Marriage, murder, masala dosa
Jayaraj Sivan, July 19, 2019: The Times of India
With inputs from A Subramani and Rajesh Chandramouli
If the dosa almost has the status of national dish today, some of the credit goes to P Rajagopal, a school dropout who started as a cleaner in a restaurant and went on to establish India’s answer to McDonalds. Saravana Bhavan, his restaurant chain which now extends from Madras to Manhattan, became a global startup when few were even aware of the term. However, there was as much masala in his life as the crispy dosas his outlets dished out.
The drama unfolded in 2001 when Rajagopal decided to take a third wife. The only problem: the young woman he set his eyes on, Jeevajothi, was already married to one Prince Shanthakumar. Rajagopal went to the extent of engaging a black magician to make Jeevajothi, daughter of one of his managers, hate her husband, and tried everything from lavish gifts to threats. When all that failed, Rajagopal arranged for some of his employees to take out a hit on Shanthakumar. “Either being besotted with Jeevajothi or being advised by astrologer, P Rajagopal had evinced keen desire to marry her as his third wife, even though she was already married to Prince Shanthakumar” – This opening sentence quoting the FIR, set the tone for the high court’s damning verdict imposing a life sentence on Rajagopal in 2009.

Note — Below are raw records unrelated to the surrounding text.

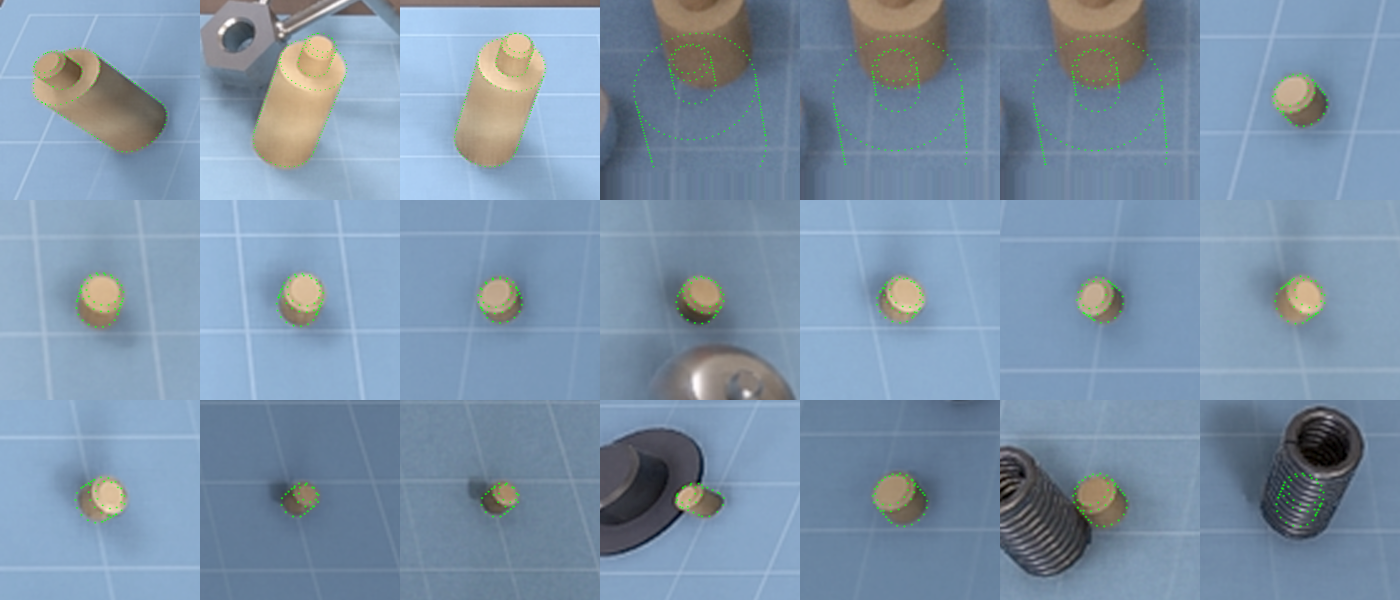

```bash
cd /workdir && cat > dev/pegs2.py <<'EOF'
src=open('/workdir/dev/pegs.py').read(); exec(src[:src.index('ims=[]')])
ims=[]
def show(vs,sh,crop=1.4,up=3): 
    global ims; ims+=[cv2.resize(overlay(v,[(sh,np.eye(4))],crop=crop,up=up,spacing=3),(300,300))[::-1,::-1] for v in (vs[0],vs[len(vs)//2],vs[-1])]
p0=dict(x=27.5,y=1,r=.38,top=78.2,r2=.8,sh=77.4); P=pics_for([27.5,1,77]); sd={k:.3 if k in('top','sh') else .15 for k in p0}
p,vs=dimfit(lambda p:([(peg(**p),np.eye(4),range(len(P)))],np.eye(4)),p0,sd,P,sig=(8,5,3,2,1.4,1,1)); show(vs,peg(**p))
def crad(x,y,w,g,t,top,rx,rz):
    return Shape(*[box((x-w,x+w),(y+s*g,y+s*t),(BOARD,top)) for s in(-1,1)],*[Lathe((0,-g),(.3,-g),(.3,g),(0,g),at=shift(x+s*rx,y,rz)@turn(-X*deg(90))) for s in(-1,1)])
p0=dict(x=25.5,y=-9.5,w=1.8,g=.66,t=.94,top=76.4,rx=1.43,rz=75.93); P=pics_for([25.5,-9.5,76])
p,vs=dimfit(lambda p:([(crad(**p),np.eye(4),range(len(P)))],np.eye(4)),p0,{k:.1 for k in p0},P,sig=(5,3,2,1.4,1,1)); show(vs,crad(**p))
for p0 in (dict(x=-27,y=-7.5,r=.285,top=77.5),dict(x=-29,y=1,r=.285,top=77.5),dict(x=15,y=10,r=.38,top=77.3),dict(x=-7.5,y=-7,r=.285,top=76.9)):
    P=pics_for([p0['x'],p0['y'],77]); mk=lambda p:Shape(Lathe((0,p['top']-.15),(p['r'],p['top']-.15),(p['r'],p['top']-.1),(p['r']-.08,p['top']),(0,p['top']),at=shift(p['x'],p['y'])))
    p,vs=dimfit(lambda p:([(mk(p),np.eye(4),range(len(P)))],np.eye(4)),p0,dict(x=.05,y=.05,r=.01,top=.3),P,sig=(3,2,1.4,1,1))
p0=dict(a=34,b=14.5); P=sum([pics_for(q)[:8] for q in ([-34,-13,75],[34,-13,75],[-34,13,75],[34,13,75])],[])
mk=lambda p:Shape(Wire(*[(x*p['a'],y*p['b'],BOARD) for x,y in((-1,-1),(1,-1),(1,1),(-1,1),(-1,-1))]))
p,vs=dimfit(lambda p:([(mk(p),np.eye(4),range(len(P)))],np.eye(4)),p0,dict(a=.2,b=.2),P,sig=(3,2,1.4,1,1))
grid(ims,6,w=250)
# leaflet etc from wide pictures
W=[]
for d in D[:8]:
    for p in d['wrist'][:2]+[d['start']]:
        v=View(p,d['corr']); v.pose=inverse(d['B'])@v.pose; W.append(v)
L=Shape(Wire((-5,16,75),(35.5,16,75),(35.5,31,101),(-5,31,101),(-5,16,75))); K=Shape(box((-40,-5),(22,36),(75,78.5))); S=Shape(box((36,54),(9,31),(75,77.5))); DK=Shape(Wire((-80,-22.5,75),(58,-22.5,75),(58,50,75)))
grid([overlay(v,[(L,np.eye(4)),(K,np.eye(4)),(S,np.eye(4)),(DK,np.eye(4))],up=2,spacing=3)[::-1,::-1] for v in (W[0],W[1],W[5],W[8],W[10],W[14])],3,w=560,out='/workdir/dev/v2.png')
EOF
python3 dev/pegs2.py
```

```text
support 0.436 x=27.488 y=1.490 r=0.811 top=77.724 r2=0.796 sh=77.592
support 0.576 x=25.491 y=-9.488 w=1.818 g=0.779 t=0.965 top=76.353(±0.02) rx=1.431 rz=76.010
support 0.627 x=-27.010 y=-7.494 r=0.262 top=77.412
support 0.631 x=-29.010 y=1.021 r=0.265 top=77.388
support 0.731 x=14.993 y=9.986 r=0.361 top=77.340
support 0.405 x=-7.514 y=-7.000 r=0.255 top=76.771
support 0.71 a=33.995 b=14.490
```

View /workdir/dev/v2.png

However, even ten years later, the ‘dosa king’ had not spent a day in prison. In March this year, the apex court confirmed the life term, giving him time till July 7 to surrender. Rajagopal made a last-ditch effort to stave off surrender when he moved the Supreme Court again on July 8. By then, he had lost so much credibility that a bench headed by Justice N V Ramana rejected his request, saying his ‘illness’ was not raised before the court during the hearing of the appeal. Left with no option, Rajagopal was brought on a stretcher for surrender on July 9, and was taken to Stanley government hospital instead of jail on health grounds. There was skepticism when his son Saravanan again moved the high court seeking permission to take Rajagopal to a private hospital saying doctors at Stanley had changed his medication, owing to which his condition had worsened. The court allowed him treatment at Vijaya hospital where he met his end.
His beginnings were humble. A farmer’s son, Rajagopal left his native village Punnaiyadi (now rechristened as Punnai Nagar) as a young boy. After a few months as a cleaner at a restaurant, he joined his uncle’s grocery shop in Chennai as a helper. He then tried his luck at business – first with a small grocery shop in Ashok Nagar in the 70s and then a departmental store. Four years later, Rajagopal, who was from the Nadar community, made a foray into a turf Brahmins considered their own – vegetarian food. The first Saravana outlet came up at K K Nagar in Chennai in 1981. Today, it has 27 branches in India, with 20 of them in Chennai alone. The group has branches in 23 other countries such as the US, UK and Australia, giving the diaspora there a familiar taste of home.
Both the conviction and competition have taken the sheen off Saravana. However, for employees, Rajagopal will always be Annachi — elder brother. “Annachi’s biggest contribution was standardising taste of food across all outlets,” said G Selvaraj, who worked with Rajagopal for 37 long years. “Apart from salary, which was always higher than the competition, he paid us rent, education allowance for our wards and medical allowance for us and our parents,” added Selvaraj.